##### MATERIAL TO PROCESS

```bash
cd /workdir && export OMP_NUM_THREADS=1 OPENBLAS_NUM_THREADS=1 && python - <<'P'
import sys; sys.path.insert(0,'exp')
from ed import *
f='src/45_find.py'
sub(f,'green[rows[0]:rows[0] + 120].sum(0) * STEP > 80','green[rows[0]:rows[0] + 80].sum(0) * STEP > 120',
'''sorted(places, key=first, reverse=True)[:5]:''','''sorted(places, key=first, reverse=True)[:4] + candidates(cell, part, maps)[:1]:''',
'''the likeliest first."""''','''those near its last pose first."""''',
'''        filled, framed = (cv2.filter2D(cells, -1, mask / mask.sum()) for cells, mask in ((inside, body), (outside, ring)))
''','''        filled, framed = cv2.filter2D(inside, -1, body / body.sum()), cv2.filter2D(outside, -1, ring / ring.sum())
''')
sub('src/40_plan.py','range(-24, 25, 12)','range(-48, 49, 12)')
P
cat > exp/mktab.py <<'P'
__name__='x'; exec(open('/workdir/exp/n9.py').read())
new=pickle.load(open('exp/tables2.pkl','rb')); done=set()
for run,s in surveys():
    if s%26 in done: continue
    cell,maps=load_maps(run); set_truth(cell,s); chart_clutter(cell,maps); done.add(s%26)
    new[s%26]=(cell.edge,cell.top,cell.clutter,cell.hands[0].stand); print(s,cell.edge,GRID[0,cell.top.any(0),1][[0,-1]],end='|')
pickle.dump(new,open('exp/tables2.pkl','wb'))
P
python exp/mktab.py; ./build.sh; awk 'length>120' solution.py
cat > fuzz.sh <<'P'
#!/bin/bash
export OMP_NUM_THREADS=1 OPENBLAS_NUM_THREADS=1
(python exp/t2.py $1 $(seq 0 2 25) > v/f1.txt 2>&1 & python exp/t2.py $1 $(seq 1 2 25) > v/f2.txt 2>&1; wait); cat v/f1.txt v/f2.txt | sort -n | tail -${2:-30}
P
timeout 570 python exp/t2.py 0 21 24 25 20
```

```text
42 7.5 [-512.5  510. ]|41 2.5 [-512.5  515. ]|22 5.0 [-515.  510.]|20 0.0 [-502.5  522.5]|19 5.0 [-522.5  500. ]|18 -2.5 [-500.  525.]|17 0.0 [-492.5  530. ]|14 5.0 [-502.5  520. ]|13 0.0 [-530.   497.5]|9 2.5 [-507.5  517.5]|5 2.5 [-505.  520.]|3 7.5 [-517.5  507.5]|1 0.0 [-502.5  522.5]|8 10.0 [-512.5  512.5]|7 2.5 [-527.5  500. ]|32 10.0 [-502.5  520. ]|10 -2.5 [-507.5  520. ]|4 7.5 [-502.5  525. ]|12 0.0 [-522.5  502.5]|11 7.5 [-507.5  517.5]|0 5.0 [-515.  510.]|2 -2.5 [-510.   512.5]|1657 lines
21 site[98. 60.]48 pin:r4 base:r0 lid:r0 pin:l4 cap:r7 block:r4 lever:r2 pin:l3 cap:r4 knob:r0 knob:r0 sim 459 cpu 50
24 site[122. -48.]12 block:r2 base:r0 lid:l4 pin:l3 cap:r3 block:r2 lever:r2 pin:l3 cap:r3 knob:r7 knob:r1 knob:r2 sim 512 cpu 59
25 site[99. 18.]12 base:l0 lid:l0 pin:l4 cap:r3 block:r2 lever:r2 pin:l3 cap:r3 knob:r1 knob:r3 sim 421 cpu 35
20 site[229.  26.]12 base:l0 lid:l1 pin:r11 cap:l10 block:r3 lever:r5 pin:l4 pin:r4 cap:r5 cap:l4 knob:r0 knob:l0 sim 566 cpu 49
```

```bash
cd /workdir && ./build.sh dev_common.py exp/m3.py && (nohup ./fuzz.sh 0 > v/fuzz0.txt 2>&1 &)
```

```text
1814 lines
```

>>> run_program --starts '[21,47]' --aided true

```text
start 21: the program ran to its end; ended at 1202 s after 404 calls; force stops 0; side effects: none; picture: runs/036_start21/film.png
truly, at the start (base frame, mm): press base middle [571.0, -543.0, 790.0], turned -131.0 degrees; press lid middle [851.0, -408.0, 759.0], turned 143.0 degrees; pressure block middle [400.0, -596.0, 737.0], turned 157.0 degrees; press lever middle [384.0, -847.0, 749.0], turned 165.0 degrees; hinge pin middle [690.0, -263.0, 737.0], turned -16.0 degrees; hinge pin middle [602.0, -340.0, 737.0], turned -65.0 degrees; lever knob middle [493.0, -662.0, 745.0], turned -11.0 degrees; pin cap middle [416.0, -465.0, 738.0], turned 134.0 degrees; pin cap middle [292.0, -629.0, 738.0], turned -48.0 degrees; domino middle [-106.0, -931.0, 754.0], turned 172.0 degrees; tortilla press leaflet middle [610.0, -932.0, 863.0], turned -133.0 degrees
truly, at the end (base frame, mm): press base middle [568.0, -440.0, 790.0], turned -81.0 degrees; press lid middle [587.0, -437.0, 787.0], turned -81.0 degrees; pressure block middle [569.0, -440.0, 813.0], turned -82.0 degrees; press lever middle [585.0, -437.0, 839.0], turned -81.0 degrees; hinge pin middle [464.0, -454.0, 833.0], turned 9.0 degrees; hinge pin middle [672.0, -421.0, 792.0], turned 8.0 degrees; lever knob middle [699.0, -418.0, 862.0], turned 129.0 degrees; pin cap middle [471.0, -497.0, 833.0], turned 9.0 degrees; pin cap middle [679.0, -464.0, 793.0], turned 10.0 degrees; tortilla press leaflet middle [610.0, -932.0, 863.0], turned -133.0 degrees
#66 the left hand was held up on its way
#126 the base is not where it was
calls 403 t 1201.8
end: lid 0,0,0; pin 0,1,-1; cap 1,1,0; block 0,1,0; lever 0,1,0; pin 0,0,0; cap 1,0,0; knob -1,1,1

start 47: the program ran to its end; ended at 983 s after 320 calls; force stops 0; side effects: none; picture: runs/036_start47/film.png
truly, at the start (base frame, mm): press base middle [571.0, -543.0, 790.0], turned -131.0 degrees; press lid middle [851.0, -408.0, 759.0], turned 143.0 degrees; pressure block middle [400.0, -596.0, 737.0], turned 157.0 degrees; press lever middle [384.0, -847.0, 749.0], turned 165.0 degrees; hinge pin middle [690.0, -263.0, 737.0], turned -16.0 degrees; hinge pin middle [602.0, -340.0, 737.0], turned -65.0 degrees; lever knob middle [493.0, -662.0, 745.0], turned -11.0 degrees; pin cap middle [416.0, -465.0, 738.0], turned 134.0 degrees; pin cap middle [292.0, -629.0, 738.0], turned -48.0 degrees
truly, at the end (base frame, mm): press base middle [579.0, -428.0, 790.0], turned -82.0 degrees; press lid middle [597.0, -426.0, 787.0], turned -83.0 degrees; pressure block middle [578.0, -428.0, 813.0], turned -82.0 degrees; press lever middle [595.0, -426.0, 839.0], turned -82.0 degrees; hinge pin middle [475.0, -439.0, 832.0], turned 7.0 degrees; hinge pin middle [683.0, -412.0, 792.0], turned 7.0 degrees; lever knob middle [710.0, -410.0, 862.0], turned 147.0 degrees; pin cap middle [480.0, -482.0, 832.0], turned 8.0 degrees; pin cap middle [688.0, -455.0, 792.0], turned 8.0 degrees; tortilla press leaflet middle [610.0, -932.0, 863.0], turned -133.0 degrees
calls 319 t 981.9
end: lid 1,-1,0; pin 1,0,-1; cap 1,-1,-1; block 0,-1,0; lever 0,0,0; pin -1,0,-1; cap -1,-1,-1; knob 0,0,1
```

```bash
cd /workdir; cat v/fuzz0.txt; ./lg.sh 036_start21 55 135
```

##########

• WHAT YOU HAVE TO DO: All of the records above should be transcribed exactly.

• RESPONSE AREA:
```bash
cd /workdir && export OMP_NUM_THREADS=1 OPENBLAS_NUM_THREADS=1 && python - <<'P'
import sys; sys.path.insert(0,'exp')
from ed import *
f='src/45_find.py'
sub(f,'green[rows[0]:rows[0] + 120].sum(0) * STEP > 80','green[rows[0]:rows[0] + 80].sum(0) * STEP > 120',
'''sorted(places, key=first, reverse=True)[:5]:''','''sorted(places, key=first, reverse=True)[:4] + candidates(cell, part, maps)[:1]:''',
'''the likeliest first."""''','''those near its last pose first."""''',
'''        filled, framed = (cv2.filter2D(cells, -1, mask / mask.sum()) for cells, mask in ((inside, body), (outside, ring)))
''','''        filled, framed = cv2.filter2D(inside, -1, body / body.sum()), cv2.filter2D(outside, -1, ring / ring.sum())
''')
sub('src/40_plan.py','range(-24, 25, 12)','range(-48, 49, 12)')
P
cat > exp/mktab.py <<'P'
__name__='x'; exec(open('/workdir/exp/n9.py').read())
new=pickle.load(open('exp/tables2.pkl','rb')); done=set()
for run,s in surveys():
    if s%26 in done: continue
    cell,maps=load_maps(run); set_truth(cell,s); chart_clutter(cell,maps); done.add(s%26)
    new[s%26]=(cell.edge,cell.top,cell.clutter,cell.hands[0].stand); print(s,cell.edge,GRID[0,cell.top.any(0),1][[0,-1]],end='|')
pickle.dump(new,open('exp/tables2.pkl','wb'))
P
python exp/mktab.py; ./build.sh; awk 'length>120' solution.py
cat > fuzz.sh <<'P'
#!/bin/bash
export OMP_NUM_THREADS=1 OPENBLAS_NUM_THREADS=1
(python exp/t2.py $1 $(seq 0 2 25) > v/f1.txt 2>&1 & python exp/t2.py $1 $(seq 1 2 25) > v/f2.txt 2>&1; wait); cat v/f1.txt v/f2.txt | sort -n | tail -${2:-30}
P
timeout 570 python exp/t2.py 0 21 24 25 20
```

```text
42 7.5 [-512.5  510. ]|41 2.5 [-512.5  515. ]|22 5.0 [-515.  510.]|20 0.0 [-502.5  522.5]|19 5.0 [-522.5  500. ]|18 -2.5 [-500.  525.]|17 0.0 [-492.5  530. ]|14 5.0 [-502.5  520. ]|13 0.0 [-530.   497.5]|9 2.5 [-507.5  517.5]|5 2.5 [-505.  520.]|3 7.5 [-517.5  507.5]|1 0.0 [-502.5  522.5]|8 10.0 [-512.5  512.5]|7 2.5 [-527.5  500. ]|32 10.0 [-502.5  520. ]|10 -2.5 [-507.5  520. ]|4 7.5 [-502.5  525. ]|12 0.0 [-522.5  502.5]|11 7.5 [-507.5  517.5]|0 5.0 [-515.  510.]|2 -2.5 [-510.   512.5]|1657 lines
21 site[98. 60.]48 pin:r4 base:r0 lid:r0 pin:l4 cap:r7 block:r4 lever:r2 pin:l3 cap:r4 knob:r0 knob:r0 sim 459 cpu 50
24 site[122. -48.]12 block:r2 base:r0 lid:l4 pin:l3 cap:r3 block:r2 lever:r2 pin:l3 cap:r3 knob:r7 knob:r1 knob:r2 sim 512 cpu 59
25 site[99. 18.]12 base:l0 lid:l0 pin:l4 cap:r3 block:r2 lever:r2 pin:l3 cap:r3 knob:r1 knob:r3 sim 421 cpu 35
20 site[229.  26.]12 base:l0 lid:l1 pin:r11 cap:l10 block:r3 lever:r5 pin:l4 pin:r4 cap:r5 cap:l4 knob:r0 knob:l0 sim 566 cpu 49
```

```bash
cd /workdir && ./build.sh dev_common.py exp/m3.py && (nohup ./fuzz.sh 0 > v/fuzz0.txt 2>&1 &)
```

```text
1814 lines
```

>>> run_program --starts '[21,47]' --aided true

```text
start 21: the program ran to its end; ended at 1202 s after 404 calls; force stops 0; side effects: none; picture: runs/036_start21/film.png
truly, at the start (base frame, mm): press base middle [571.0, -543.0, 790.0], turned -131.0 degrees; press lid middle [851.0, -408.0, 759.0], turned 143.0 degrees; pressure block middle [400.0, -596.0, 737.0], turned 157.0 degrees; press lever middle [384.0, -847.0, 749.0], turned 165.0 degrees; hinge pin middle [690.0, -263.0, 737.0], turned -16.0 degrees; hinge pin middle [602.0, -340.0, 737.0], turned -65.0 degrees; lever knob middle [493.0, -662.0, 745.0], turned -11.0 degrees; pin cap middle [416.0, -465.0, 738.0], turned 134.0 degrees; pin cap middle [292.0, -629.0, 738.0], turned -48.0 degrees; domino middle [-106.0, -931.0, 754.0], turned 172.0 degrees; tortilla press leaflet middle [610.0, -932.0, 863.0], turned -133.0 degrees
truly, at the end (base frame, mm): press base middle [568.0, -440.0, 790.0], turned -81.0 degrees; press lid middle [587.0, -437.0, 787.0], turned -81.0 degrees; pressure block middle [569.0, -440.0, 813.0], turned -82.0 degrees; press lever middle [585.0, -437.0, 839.0], turned -81.0 degrees; hinge pin middle [464.0, -454.0, 833.0], turned 9.0 degrees; hinge pin middle [672.0, -421.0, 792.0], turned 8.0 degrees; lever knob middle [699.0, -418.0, 862.0], turned 129.0 degrees; pin cap middle [471.0, -497.0, 833.0], turned 9.0 degrees; pin cap middle [679.0, -464.0, 793.0], turned 10.0 degrees; tortilla press leaflet middle [610.0, -932.0, 863.0], turned -133.0 degrees
#66 the left hand was held up on its way
#126 the base is not where it was
calls 403 t 1201.8
end: lid 0,0,0; pin 0,1,-1; cap 1,1,0; block 0,1,0; lever 0,1,0; pin 0,0,0; cap 1,0,0; knob -1,1,1

start 47: the program ran to its end; ended at 983 s after 320 calls; force stops 0; side effects: none; picture: runs/036_start47/film.png
truly, at the start (base frame, mm): press base middle [571.0, -543.0, 790.0], turned -131.0 degrees; press lid middle [851.0, -408.0, 759.0], turned 143.0 degrees; pressure block middle [400.0, -596.0, 737.0], turned 157.0 degrees; press lever middle [384.0, -847.0, 749.0], turned 165.0 degrees; hinge pin middle [690.0, -263.0, 737.0], turned -16.0 degrees; hinge pin middle [602.0, -340.0, 737.0], turned -65.0 degrees; lever knob middle [493.0, -662.0, 745.0], turned -11.0 degrees; pin cap middle [416.0, -465.0, 738.0], turned 134.0 degrees; pin cap middle [292.0, -629.0, 738.0], turned -48.0 degrees
truly, at the end (base frame, mm): press base middle [579.0, -428.0, 790.0], turned -82.0 degrees; press lid middle [597.0, -426.0, 787.0], turned -83.0 degrees; pressure block middle [578.0, -428.0, 813.0], turned -82.0 degrees; press lever middle [595.0, -426.0, 839.0], turned -82.0 degrees; hinge pin middle [475.0, -439.0, 832.0], turned 7.0 degrees; hinge pin middle [683.0, -412.0, 792.0], turned 7.0 degrees; lever knob middle [710.0, -410.0, 862.0], turned 147.0 degrees; pin cap middle [480.0, -482.0, 832.0], turned 8.0 degrees; pin cap middle [688.0, -455.0, 792.0], turned 8.0 degrees; tortilla press leaflet middle [610.0, -932.0, 863.0], turned -133.0 degrees
calls 319 t 981.9
end: lid 1,-1,0; pin 1,0,-1; cap 1,-1,-1; block 0,-1,0; lever 0,0,0; pin -1,0,-1; cap -1,-1,-1; knob 0,0,1
```

```bash
cd /workdir; cat v/fuzz0.txt; ./lg.sh 036_start21 55 135
```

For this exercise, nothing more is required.